James and I ride a tandem. We ride it off road and on road to and from work. Sometimes we take the bike travelling. At the weekend we do a big food shop with Mountain Expedition panniers filled up with beer, beans and baps. The disadvantage of having a great weather shield on the front of your tandem is the front view, which tends to be a bit dull.
Not anymore! Now at weekends I have romantic european cafe-life views to enjoy. I just finished the third T-shirt I have made for James. What I have realised through the two other attempts is that tighter fitting shirts don't look that great on tall men, so I added about 4cm ease to the pattern. Here are some more pics: side, back.
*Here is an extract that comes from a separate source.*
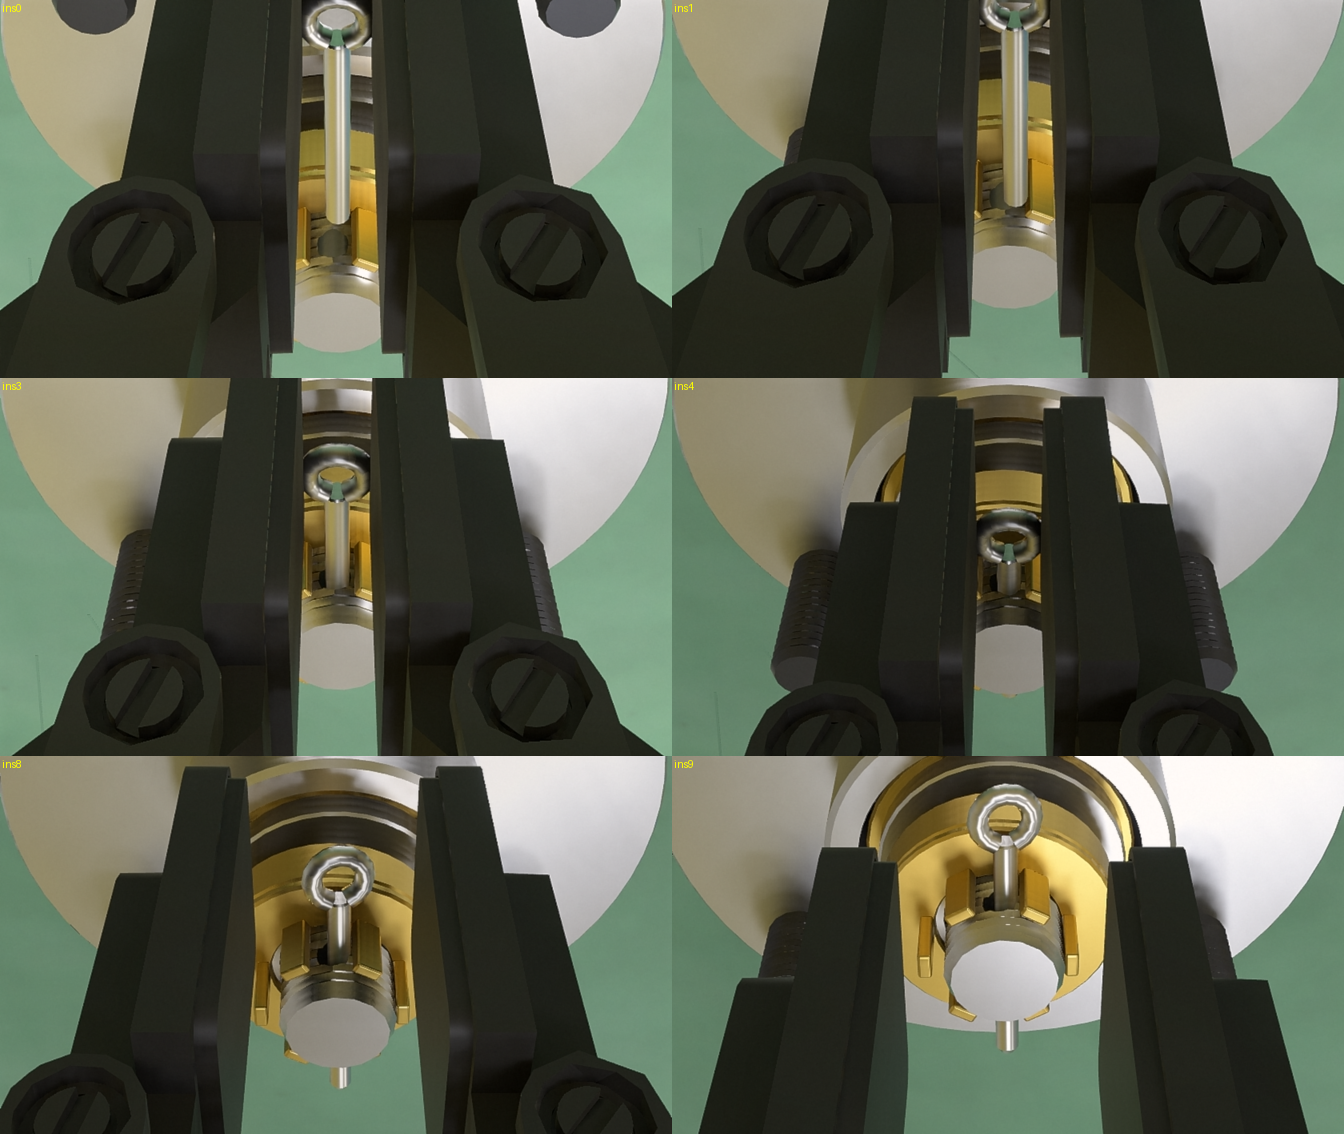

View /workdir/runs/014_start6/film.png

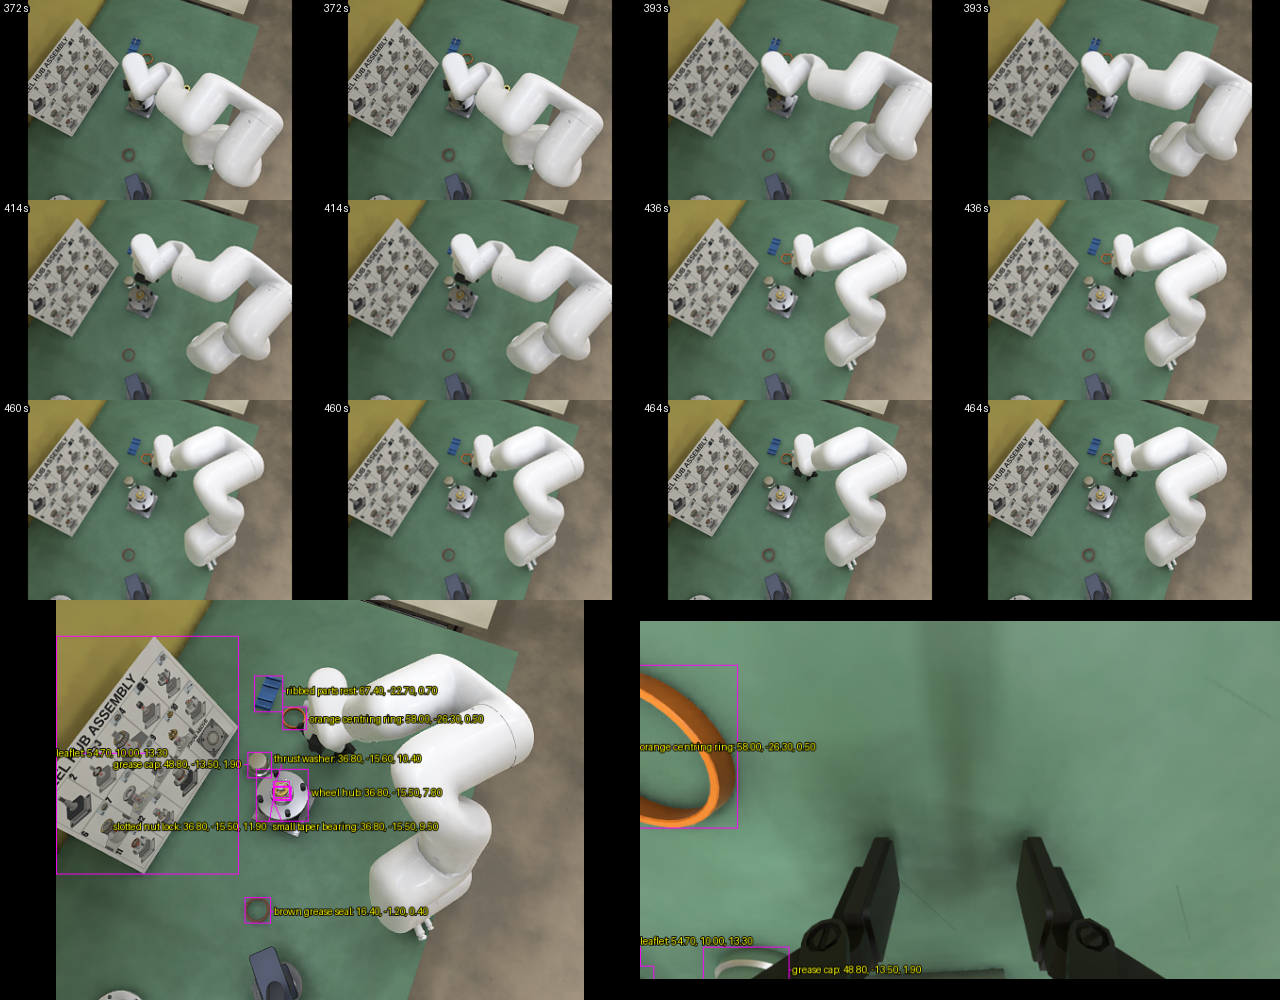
The fabric was the interesting part of this exercise:
It was so expensive that I have forgotton how much it cost - a bad memory is the only way to make cutting into such things a possibility - but I know it was so much that I only bought a metre. I bought it from a lovely shop called "Elegance" in Nippori. It seems to sell only incredibly expensive beautiful fabrics! So I laid out the front and back of the shirt on the fabric and then realised there was no way to get even a single whole sleeve out of the remainder. I think the fabric was 150cm wide but James being so tall, there was just no way of getting it to work given the fact that the print on the fabric has a right way up. So that's when I started stitching little rectangles of fabric together. Each sleeve is of about 5 pieces and the neckline band is made from 3 pieces. The delightful part is that it really doesn't look any the worse for the patchwork effect, and I still managed to get a cute little velo at about the same place on each sleeve. So now I feel like I didn't waste quite so much money on the fabric - I had only a handful of tiny scraps left over after cutting out!
The fabric is a cotton knit, light-mid-weight and soft. It feels really lovely. It was a total pain because the edges curl. At the last minute, I doubled the seam allowances when cutting out (they were 0.25"), by drawing a new cutting line straight onto the fabric in chalk. I think it would have been hard work without this extra SA. The other problem was that the fabric did not always start the seam being fed through the sewing machine properly and had a habit of staying put and the machine then stitched a big knot instead of a nice neat row of stitches. The Janome Acufeed food helped but did not always irradicate this problem. On the other-hand the fabric has great stretch recovery which saved the fabric in these situations and also none of my seams of hems appeared at all stretched after steaming, which is unusual.
Other than the fabric adventures I didn't have problems constructing the shirt since I have done it twice before. Really I just wanted to share the nice pattern with you, to encourage you all to save up your money and then come shopping in Tokyo (although I think the fabric is a European import).